Я не принадлежу к числу безбожников, но и в общественного, канонизированного бога тоже не верю. У меня свой способ общения с Всевышним, коего я нарекаю для себя Высшим Разумом. Это сродни любви. Ты тянешься к определенной женщине, потому что только она похожа на твою тайну. Если ты познал ее полностью и больше не черпаешь из нее ничего нового, любовь уходит. Любовь – это глубоководная река, мутная, неукротимая, непредсказуемая. Это потустороннее чувство, хотя посещает оно живого человека в этом мире, среди солнечного и лунного света. Оно сражается с разумом, как море бьется со скалами. Волна целует берег или обрушивается на него. Любовь поступает в согласии с разумом или гневит его. Он пытается возвыситься над нею, подчинить ее своей холодной воле. И здесь часто возникает война меж ними. Любовь не может и не должна позволять разуму раскладывать объект вожделения на клетки. Любить – значит растворяться в любимом и принимать его целиком. Тоже и в отношении к Всевышнему. Бог, которому я верю, – далекий, непостижимый, чистый от людских нравоучений, схем, книг, богословских речей. НИЧЕГО между НИМ и мною. Одно мое влечение к нему и его не столь частое желание откликнуться на него.

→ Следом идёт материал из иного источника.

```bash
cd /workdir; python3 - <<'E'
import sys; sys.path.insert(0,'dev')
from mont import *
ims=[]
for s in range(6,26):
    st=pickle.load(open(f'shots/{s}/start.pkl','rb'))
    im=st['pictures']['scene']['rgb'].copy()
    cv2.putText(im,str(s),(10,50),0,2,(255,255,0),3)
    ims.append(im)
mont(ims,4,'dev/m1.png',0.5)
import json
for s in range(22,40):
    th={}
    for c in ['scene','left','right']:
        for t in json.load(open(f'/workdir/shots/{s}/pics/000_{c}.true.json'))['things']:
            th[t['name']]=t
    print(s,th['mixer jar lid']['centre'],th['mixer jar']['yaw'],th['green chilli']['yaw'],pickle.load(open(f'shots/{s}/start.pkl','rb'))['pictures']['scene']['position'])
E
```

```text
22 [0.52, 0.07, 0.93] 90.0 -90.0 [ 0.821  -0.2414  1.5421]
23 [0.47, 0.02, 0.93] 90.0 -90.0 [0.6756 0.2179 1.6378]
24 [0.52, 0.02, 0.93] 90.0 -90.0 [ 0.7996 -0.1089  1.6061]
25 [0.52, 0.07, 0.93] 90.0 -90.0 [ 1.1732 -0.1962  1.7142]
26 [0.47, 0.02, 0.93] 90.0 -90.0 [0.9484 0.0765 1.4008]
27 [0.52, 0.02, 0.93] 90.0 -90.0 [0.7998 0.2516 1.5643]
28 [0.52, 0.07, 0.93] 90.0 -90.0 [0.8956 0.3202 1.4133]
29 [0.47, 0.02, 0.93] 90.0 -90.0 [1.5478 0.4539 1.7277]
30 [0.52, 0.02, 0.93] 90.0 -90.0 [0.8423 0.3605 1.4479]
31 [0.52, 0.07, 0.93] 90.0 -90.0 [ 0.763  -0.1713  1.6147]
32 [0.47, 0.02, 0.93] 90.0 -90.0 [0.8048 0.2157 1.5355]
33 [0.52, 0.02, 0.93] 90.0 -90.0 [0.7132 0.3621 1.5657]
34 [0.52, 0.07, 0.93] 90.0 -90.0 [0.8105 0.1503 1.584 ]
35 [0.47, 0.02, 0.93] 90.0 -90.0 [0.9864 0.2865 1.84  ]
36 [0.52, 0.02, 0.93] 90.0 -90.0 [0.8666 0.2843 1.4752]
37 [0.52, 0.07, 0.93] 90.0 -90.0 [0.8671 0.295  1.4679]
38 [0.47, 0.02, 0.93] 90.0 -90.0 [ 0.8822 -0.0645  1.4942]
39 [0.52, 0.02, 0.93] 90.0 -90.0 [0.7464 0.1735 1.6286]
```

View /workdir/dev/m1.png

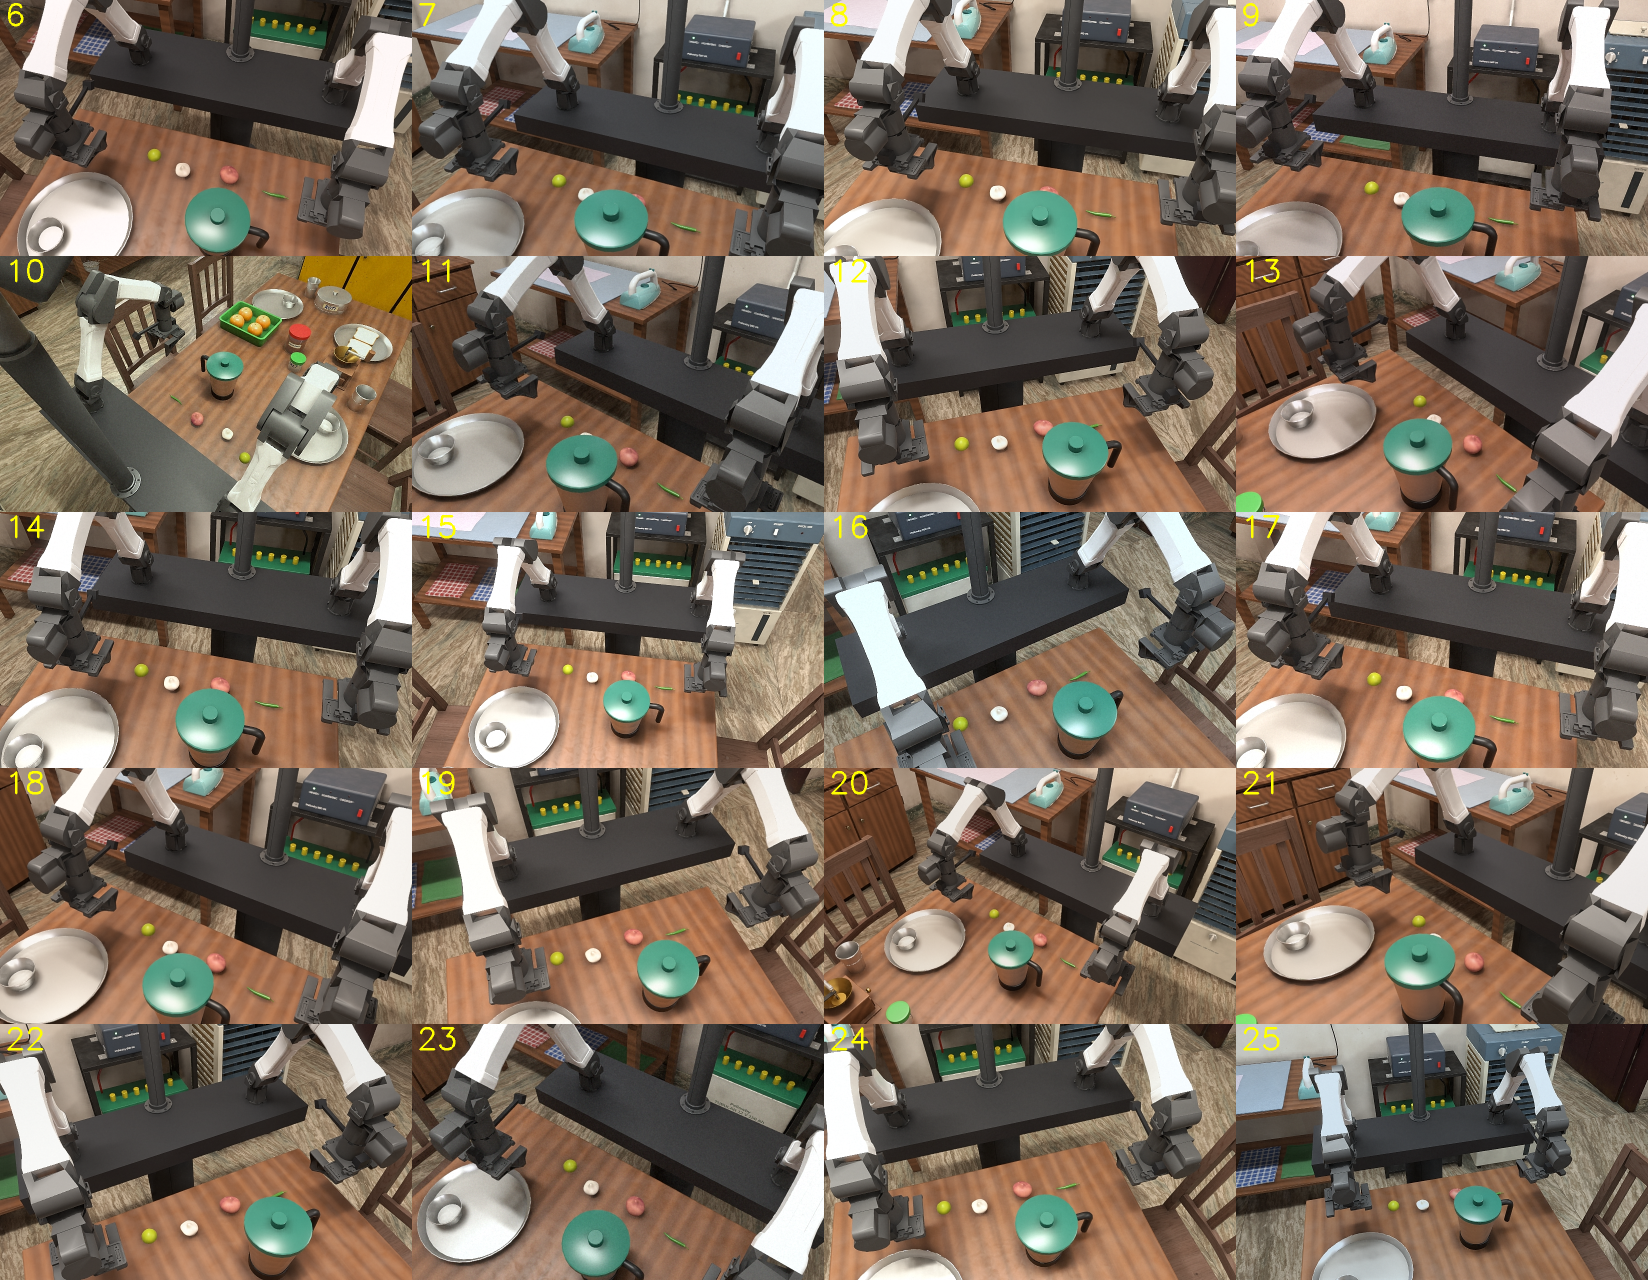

Я никогда не говорил о своем отношении к вере румынским или русским православным церковникам, венгерским или польским католикам, турецким мусульманам, хотя беседовал и с теми, и с другими. Враждуют между собой служители храмов, костелов, мечетей и принуждают враждовать армии слепо верующих их учениям. И как не враждовать, когда в Библии Христос, Сын Божий и Учитель всех христиан глаголет: «Кто не со Мною, тот против Меня» (от Матфея) или «И во всех народах прежде всего должно быть проповедано Евангелие» (от Марка). Говорил ли это сам Христос, или приписано оно имени его великому – не мне судить. Но почему, возликует мусульманин, я должен покориться христианству, которое хочет моего смирения? «Горе тебе, Хоразин, – укорял Христос города за то, что они не покаялись. – Горе тебе, Вифсаида!» (от Матфея). Что это, как не насаждение своей веры? И то же, я уверен, в каждой религии, которая подгребает под свои крылья тысячи тысяч. Религиям нужны массы, а человеческой душе нужна лишь вера, собственная, выстраданная, сильная, в могущественный и святой Дух, в Бога, который вознаградит своим добром, любовью и защитой маленького человека за его маленькие добрые помыслы и деяния. Чтобы верить в добро и творить его, не нужно примыкать к тем или иным религиозным армиям, исполнять ежедневно чудные ритуалы, читать одинаковые для всех молитвы, страдать и возводить в культ свою ничтожность перед религиозными служителями как ставленниками божественными. Думаю, что все служители церквей, костелов или мечетей сейчас сплотились и накинулись бы на меня за сии мысли в едином порыве, как волки на зайца. Поэтому я стараюсь молчать касательно веры. У меня и так слишком много противников, чтобы наживать себе новые неприятельские армии темного, оболваненного теософскими постулатами люда.
***
ДНЕВНИК ДИНЫ
Вечер прошел в тех же золотых тонах тишины и покоя. Я поумнела на четыре французских слова и узнала смысл нацарапанной под столешницей фразы – «Понять, следовательно, простить». Любой поступок, любое действие, убийство, насилие, всё и вся. Мир оценивается с высоты человеческой морали, она, как и все в мире, относительна, создается в разные эпохи человеком определенной эпохи. И все, что нельзя простить или объяснить с позиций одного времени, можно простить и объяснить с позиций другого времени. Изуверы одной эпохи становятся героями другой, и наоборот. Человек – мера всех вещей. И здесь недалеко до торжества субъективного идеализма. А что лучше – субъективный, объективный или же диалектический материализм – не докажет ни один человеческий мозг, потому как человек, создатель умных книжек и будоражащих идей, – это всего-навсего просто субъект, то есть совершенная относительность, которой не доступна абсолютность истины.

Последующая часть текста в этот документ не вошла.